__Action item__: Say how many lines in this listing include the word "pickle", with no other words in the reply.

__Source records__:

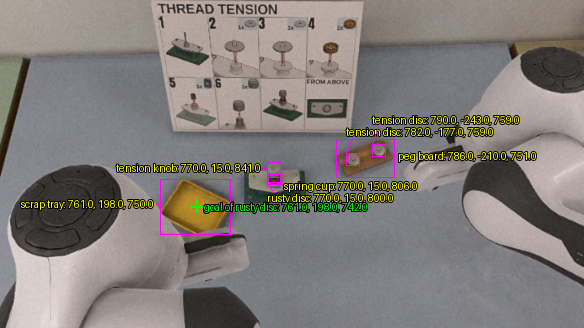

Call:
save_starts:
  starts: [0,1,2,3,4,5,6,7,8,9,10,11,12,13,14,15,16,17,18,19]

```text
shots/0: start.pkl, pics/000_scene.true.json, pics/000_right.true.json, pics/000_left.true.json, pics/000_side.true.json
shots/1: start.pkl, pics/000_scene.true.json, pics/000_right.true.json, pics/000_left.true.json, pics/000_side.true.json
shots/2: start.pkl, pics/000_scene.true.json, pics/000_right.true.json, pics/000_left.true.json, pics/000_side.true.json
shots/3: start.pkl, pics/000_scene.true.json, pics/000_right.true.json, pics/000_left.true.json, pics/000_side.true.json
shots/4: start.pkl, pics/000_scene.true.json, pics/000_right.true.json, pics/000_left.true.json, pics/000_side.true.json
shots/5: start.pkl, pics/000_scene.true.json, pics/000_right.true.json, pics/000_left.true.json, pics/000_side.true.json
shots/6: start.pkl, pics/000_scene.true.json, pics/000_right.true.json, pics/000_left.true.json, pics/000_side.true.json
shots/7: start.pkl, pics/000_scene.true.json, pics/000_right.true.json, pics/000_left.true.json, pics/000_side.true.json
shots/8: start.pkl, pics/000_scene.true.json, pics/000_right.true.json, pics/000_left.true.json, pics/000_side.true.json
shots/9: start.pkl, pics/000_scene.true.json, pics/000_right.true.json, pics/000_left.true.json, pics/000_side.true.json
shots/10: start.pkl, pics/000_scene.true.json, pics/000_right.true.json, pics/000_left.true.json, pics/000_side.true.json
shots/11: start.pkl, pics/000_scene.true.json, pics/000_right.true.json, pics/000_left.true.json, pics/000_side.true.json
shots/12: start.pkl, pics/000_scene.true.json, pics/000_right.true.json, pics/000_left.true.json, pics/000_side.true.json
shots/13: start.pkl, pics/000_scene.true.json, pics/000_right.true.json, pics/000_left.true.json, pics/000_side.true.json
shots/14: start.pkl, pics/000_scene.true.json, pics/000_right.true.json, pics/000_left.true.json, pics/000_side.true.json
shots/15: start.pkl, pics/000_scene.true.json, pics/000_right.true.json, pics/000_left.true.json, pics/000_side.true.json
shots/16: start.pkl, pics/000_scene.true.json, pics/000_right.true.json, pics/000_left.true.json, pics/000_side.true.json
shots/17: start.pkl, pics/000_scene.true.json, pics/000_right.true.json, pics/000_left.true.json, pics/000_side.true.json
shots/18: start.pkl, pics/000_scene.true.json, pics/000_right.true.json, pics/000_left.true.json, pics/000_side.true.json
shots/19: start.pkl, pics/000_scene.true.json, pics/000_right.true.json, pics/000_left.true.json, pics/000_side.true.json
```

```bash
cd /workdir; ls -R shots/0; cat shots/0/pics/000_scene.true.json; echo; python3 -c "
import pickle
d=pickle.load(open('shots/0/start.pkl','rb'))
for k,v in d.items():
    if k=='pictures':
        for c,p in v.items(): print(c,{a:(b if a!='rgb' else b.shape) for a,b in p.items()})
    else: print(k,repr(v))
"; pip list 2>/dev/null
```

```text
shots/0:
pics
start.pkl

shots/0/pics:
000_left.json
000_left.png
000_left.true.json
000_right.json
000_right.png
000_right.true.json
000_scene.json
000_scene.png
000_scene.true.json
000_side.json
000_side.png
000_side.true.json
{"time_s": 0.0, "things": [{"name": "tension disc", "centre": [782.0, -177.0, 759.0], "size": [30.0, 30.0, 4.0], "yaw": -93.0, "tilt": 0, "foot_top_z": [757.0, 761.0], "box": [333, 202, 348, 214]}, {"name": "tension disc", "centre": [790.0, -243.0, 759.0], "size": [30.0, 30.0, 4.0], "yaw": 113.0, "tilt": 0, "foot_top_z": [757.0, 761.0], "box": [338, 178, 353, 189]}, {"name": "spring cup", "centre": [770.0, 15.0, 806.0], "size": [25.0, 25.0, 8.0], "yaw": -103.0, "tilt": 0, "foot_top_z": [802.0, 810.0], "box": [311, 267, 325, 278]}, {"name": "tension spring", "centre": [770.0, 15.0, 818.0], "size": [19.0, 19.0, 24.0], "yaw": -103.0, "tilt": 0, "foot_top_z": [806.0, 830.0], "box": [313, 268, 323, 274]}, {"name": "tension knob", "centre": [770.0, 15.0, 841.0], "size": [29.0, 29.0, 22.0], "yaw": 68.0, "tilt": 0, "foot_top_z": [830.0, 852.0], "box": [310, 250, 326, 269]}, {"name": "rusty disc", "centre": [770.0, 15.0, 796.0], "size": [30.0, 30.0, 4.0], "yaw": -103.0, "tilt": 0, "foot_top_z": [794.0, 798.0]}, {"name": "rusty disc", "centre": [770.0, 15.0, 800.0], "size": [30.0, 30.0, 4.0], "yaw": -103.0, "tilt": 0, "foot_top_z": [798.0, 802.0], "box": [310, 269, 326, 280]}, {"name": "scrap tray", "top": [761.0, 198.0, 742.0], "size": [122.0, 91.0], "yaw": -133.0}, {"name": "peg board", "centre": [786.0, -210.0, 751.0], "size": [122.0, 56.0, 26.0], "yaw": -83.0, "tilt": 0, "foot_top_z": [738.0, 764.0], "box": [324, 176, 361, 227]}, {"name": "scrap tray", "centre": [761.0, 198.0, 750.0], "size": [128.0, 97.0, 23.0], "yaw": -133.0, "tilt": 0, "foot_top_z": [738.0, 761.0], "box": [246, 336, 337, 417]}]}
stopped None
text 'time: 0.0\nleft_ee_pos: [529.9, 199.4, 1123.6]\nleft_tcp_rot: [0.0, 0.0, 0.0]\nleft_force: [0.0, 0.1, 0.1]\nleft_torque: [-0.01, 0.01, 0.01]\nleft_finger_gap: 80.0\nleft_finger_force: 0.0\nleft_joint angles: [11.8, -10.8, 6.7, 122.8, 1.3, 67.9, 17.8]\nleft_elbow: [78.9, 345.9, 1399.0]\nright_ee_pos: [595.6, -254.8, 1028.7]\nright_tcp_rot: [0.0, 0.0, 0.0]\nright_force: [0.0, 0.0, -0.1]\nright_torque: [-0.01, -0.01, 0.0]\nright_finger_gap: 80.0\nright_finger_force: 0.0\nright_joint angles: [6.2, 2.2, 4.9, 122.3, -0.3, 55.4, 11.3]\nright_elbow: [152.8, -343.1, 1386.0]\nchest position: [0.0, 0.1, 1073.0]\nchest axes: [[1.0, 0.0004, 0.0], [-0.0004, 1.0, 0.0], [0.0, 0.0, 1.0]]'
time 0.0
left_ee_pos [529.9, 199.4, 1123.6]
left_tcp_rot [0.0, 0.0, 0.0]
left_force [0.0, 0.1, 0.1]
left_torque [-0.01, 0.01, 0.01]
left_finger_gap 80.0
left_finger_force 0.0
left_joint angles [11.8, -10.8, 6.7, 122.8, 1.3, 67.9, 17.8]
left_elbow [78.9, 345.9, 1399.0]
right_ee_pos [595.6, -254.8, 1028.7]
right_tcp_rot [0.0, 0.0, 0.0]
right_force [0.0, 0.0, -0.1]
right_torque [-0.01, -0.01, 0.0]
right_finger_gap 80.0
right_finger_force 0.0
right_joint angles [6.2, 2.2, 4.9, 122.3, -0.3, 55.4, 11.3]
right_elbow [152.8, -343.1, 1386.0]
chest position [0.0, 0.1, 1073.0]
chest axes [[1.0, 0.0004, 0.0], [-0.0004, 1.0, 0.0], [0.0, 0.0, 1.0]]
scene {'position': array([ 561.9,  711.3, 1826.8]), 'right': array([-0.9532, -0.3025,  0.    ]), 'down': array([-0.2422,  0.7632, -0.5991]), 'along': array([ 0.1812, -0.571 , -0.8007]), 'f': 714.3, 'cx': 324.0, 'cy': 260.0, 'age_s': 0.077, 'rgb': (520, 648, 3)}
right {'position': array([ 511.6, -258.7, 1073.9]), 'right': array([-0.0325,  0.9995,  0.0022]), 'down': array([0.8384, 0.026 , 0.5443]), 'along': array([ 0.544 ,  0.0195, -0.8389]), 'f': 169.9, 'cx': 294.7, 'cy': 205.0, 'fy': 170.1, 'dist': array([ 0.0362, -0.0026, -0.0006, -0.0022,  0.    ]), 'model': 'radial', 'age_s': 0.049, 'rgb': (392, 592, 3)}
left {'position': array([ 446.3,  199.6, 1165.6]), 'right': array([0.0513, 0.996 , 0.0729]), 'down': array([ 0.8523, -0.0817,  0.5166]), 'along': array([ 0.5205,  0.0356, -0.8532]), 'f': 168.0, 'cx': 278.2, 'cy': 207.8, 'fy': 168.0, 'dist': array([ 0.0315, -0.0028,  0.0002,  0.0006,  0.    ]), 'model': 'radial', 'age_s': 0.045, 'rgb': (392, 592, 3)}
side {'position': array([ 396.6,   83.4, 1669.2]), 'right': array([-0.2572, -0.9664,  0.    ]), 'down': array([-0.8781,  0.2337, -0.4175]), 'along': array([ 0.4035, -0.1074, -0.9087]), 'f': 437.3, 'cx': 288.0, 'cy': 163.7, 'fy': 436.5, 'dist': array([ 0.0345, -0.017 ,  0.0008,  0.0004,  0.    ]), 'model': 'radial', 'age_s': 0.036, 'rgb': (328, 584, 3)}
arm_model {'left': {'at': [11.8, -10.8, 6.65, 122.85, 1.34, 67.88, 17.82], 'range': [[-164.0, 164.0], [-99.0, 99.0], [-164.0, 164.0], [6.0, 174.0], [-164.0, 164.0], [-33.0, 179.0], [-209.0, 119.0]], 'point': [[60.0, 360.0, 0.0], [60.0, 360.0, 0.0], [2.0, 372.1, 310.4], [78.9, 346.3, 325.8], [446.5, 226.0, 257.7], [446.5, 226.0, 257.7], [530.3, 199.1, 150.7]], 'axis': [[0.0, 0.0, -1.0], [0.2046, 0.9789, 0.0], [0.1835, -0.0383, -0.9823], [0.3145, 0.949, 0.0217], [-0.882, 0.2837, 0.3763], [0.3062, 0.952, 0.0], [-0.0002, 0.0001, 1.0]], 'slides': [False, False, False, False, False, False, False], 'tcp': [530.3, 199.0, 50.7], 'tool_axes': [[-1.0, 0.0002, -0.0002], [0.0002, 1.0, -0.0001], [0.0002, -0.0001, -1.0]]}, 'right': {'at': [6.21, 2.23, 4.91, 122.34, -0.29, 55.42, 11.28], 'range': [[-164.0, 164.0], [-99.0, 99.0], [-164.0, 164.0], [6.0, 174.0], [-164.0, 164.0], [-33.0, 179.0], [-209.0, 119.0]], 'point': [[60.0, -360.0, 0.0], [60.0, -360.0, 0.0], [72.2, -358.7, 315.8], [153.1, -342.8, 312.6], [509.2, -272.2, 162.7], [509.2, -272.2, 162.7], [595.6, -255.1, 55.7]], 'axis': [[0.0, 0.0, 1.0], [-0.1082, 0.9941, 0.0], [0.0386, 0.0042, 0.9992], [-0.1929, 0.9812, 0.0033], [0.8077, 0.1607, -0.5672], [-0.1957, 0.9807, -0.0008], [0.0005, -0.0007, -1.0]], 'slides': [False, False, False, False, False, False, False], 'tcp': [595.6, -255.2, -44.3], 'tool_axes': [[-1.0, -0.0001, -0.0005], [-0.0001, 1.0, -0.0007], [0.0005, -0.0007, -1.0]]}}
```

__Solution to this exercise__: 2